Event Loops Replace Thread Pools in Fast Servers

Author describes a high-performance network server pattern that departs from the canonical event-dispatch loop. Instead of a single demultiplexer and complex state machines, the recommended design uses one pinned thread per CPU core, each with its own epoll/kqueue descriptor, and models major state transitions (accept, read, etc.) as explicit thread-to-thread transfers of file descriptors. The piece includes practical implementation notes: creating detached thread pools, setting CPU affinity on Linux and macOS, raising RLIMIT_NOFILE, disabling SO_LINGER, using TCP_DEFER_ACCEPT on Linux, and an accept loop that hands new sockets to worker threads. The approach emphasizes simplicity, blocking I/O per thread, and claims easy attainment of ~100k requests/sec on modern hardware.

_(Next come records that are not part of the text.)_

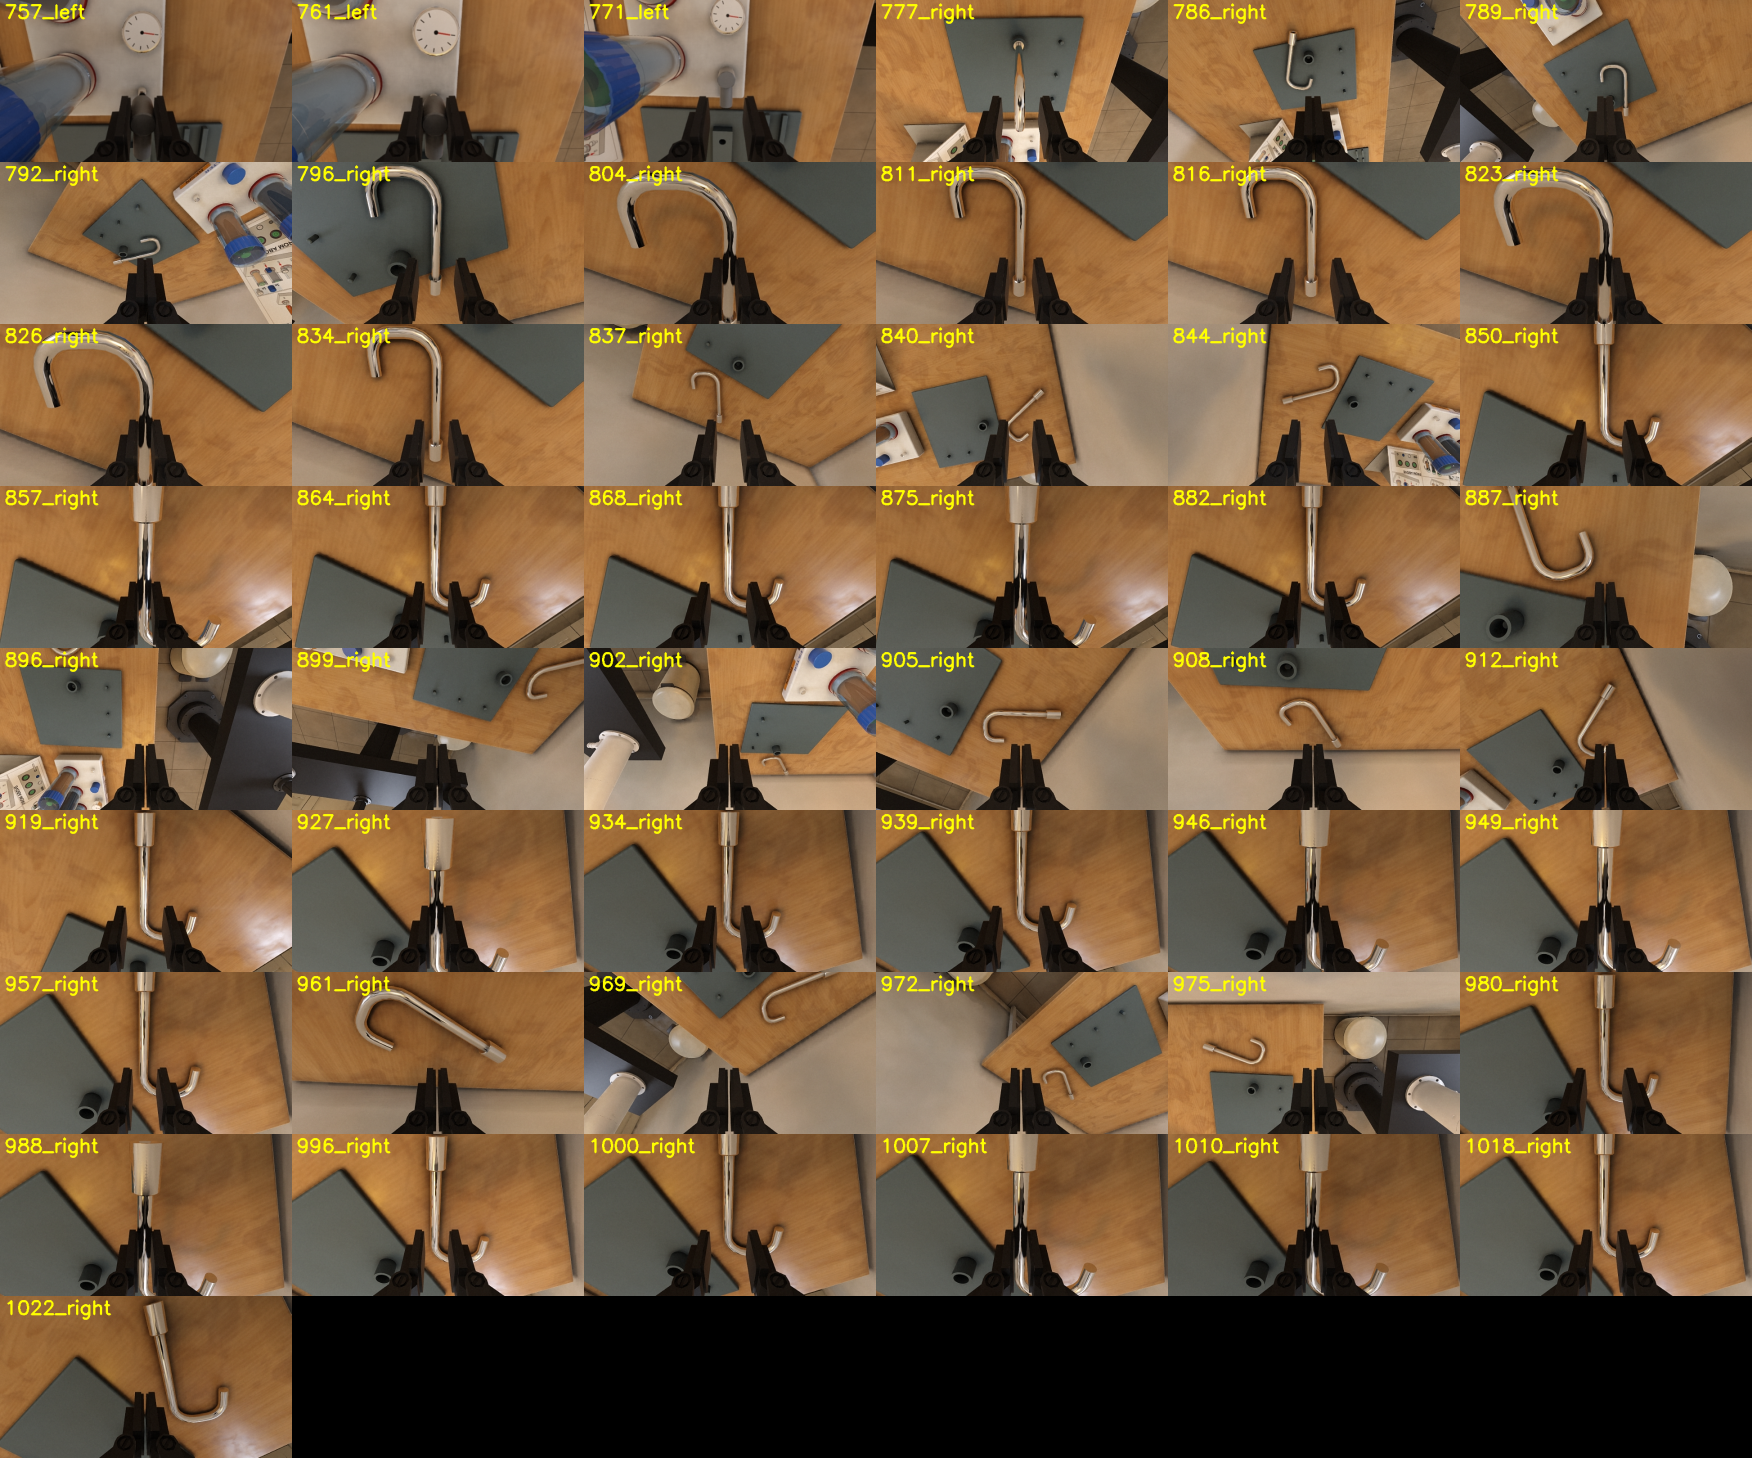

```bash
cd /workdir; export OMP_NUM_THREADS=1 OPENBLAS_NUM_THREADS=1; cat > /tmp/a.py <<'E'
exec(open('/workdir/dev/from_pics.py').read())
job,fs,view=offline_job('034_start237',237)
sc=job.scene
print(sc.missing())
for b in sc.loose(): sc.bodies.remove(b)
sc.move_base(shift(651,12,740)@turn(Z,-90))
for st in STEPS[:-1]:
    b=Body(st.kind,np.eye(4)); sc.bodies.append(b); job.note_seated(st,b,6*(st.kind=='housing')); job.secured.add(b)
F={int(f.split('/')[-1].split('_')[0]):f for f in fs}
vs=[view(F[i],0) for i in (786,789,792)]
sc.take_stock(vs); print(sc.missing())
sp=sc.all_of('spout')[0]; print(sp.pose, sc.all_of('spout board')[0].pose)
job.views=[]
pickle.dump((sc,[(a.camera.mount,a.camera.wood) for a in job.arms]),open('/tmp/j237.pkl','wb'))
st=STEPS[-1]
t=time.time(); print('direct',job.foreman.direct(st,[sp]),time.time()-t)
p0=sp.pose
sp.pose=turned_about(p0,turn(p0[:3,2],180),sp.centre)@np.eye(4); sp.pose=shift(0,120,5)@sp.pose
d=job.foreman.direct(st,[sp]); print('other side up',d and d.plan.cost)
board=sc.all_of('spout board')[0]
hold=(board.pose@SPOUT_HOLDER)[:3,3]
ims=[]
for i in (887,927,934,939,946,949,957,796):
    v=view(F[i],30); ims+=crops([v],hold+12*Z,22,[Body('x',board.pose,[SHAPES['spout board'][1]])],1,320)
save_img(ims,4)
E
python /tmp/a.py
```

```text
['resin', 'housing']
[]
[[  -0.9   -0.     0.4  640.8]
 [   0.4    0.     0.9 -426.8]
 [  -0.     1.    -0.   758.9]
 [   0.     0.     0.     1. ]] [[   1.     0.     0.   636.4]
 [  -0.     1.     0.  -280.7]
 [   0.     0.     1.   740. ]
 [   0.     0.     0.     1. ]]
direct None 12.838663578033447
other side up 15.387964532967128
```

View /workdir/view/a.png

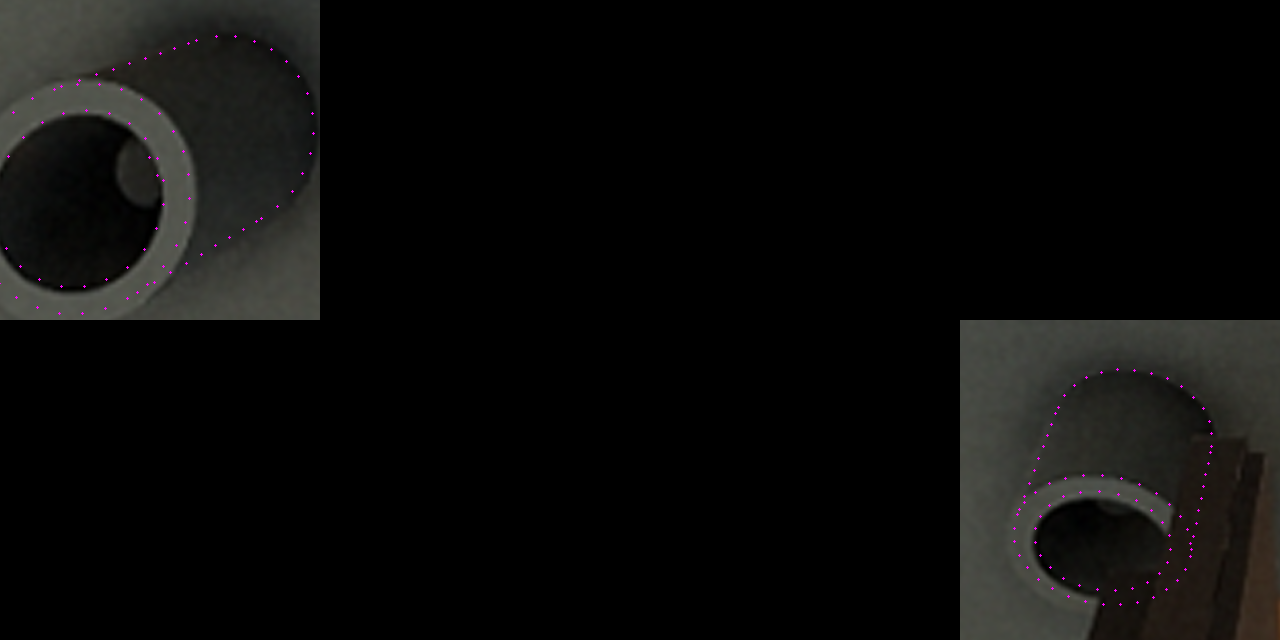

A seasoned systems programmer outlines a high-performance server pattern that leverages per-core threads, CPU affinity, and dedicated epoll/kqueue file descriptors to beat traditional event-loop or libevent-based designs. The recommended architecture creates one pinned thread per core, each with its own epoll/kqueue instance; state transitions (accept, read, etc.) are implemented by passing file descriptors between threads’ queues. The article gives practical implementation details—thread creation, setting affinity on Linux/ macOS, increasing RLIMIT_NOFILE, socket options like SO_LINGER and TCP_DEFER_ACCEPT, and an accept loop that distributes connections—aiming for simple blocking I/O and minimal decision points to reach ~100k req/s on modern hardware. It matters because it offers a pragmatic, scalable alternative for high-throughput network servers.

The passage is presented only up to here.